The other option is a square broach. You would have to drill the hole first, then run a broach through the hole in an arbor press. When you're done, you'll have arms that look like Popeye. ;)

Reply to
Dave Lyon

Why not have the pickets stop at the top railing, and then have a 4" piece of picket welded to the top of the top rail?

Anyway, that's what I did with one fence and the alignment looked fine.

It would certainly seem quicker to make an extra 100 welds than to punch 100 square holes.

-Aaron

Reply to
akushner

hmm.. If I used 1/4" channel rail how big of an arbor press do you think I might need to push/pull the broach through the hole?

Reply to
tdmailbox

I was thinking that too..but was worrying about the alignment.. You are right as long as I could get the alignment right this could be easier.

Reply to
tdmailbox

I made a simple jig that clamped onto the bottom picket and held the top one in the correct alignment before tacking it in place.

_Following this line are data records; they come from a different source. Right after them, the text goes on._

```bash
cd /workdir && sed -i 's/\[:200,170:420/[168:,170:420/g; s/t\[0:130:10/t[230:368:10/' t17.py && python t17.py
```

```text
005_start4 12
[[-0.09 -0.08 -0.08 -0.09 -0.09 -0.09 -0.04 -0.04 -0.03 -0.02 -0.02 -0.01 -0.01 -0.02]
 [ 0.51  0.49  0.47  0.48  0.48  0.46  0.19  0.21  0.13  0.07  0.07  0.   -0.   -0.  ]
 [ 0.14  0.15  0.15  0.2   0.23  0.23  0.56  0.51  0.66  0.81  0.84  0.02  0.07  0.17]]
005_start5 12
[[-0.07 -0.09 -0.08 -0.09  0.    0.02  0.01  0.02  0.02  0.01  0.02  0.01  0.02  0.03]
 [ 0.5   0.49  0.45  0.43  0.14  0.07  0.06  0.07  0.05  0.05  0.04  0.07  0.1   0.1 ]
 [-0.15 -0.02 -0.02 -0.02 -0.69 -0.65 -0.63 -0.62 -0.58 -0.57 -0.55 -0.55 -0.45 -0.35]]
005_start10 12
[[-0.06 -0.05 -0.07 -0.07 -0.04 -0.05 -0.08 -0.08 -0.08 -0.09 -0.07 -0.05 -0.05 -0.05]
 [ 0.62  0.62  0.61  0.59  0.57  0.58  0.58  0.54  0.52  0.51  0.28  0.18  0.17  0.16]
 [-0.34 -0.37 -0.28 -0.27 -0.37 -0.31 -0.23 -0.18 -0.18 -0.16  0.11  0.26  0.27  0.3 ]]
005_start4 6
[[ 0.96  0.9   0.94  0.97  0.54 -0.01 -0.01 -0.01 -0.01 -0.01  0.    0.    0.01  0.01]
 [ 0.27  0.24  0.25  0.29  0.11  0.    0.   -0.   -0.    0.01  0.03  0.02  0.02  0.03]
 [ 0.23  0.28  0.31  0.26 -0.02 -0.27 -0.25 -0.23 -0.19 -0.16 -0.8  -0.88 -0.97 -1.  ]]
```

I'm not sure how you are planning on cutting the pickets, but I've been using a Morse Metal Devil blade in my table saw. (Besides Morse, Tenryu and others make metal cutting circular saw blades).

-Aaron

Reply to
akushner

With an ironworker and a 5/8" square punch/die set. Piece of cake.

If you can't punch the holes, then I'd redesign. Any other way will take a real long time, unless you want to take the suggestion already made to fill the gap around a square picket in a round hole.

GWE

Reply to
Grant Erwin

You could use an oxyacetylene outfit to heat the metal to yellow heat and use a blacksmith's hot punch and a large sledge to punch the hole in the soft metal.

Reply to
woodworker88

My metal supplier, (Westbrook Metals in Austin, TX), sells these rails with the holes already punched. I'm sure many others do as well, so try shopping around. By the way, these rails are actually channels, so the sides are

1/2" but the actual thickness of the steel is more like 1/8"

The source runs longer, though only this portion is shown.